Lying in bed last night, I stumbled across a short interview between guitarist-virtuoso Steve Vai and Billy Corgan of Smashing Pumpkins fame. (It still feels strange to call Billy a legend, since I remember when their first album came out.) The clip was from Billy’s new show, The Magnificent Others with Billy Corgan. It reminded me of something that feels obvious only once you hear it: you never know where inspiration will strike.

I’m not a guitarist—I’m a drummer—but I’ve long admired Vai’s playing and, more than that, his devotion to the instrument. I don’t know how to play guitar, but I’ve been around enough of them to recognize god-level mastery. In the interview, the conversation turned toward the difference between discipline and passion. Vai explained that by age thirteen, he was practicing at least eight hours a day, and on weekends, he often pushed for thirty. Corgan remarked on the sheer discipline required, but Vai made a necessary correction.

Discipline, he said, is pushing through something you don’t want to do. It’s grit applied to work you’d avoid if you could—like forcing yourself to do push-ups every night. You may hate every rep, but you know it’s good for you, so you do it anyway.

Passion, though, is different. Passion is the thing you want to be doing, even when it’s difficult. For Vai, those eight-hour days weren’t a punishment. They were the reward. While most kids his age were out with friends, he was locked in with his guitar, not because he had to be but because he couldn’t imagine being anywhere else. At times, it was hard and he struggled, yes, but it was never work.

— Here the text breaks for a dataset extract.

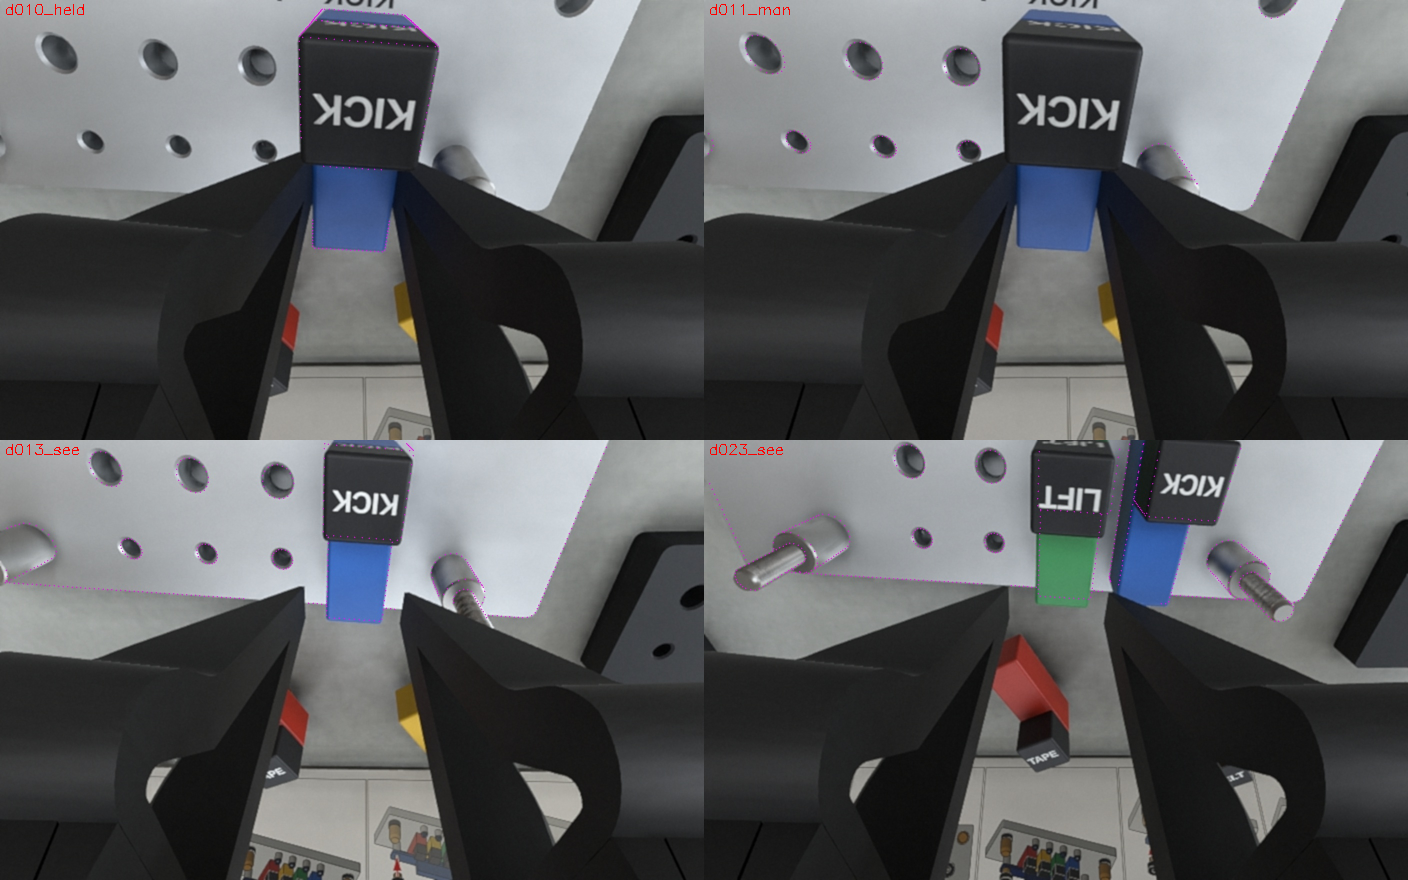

That hit me like a cymbal crash. I immediately thought of my writing.

Lately, the longer I’ve been at it, the more my process has looked like discipline and less like passion. Every night at six, I shut down what I’m doing and sit down to write for two hours. I aim for at least 1,000 words, ideally 2,000, regardless of my mood. That sure sounds like discipline. But where’s the passion?

The truth is, it’s been hard to feel passionate about anything recently. The world feels darker. My day job has become a grind. Having my in-laws in town added to the busyness. And in that environment, writing has suffered. I was deep into The Monk of Thanatos, the sequel to The Novice of Thanatos, but its academic setting wasn’t resonating when my workday was already spent in higher education. After hours of university politics and problems, the last thing I wanted was to immerse myself in a fictional monastery-school.

So I paused. I turned instead to Sylvanus, a new project that takes place between Koen: Quills from the Raven’s Nest (which should see the light in October) and Dawn of the Lightbearer, the first book in my Absolution of the Morning Star series. For a while, that shift worked. But then came a quick trip to Seattle to see off the in-laws, and since returning, I’ve struggled to find the groove again.

And the question gnawed: Am I losing my passion?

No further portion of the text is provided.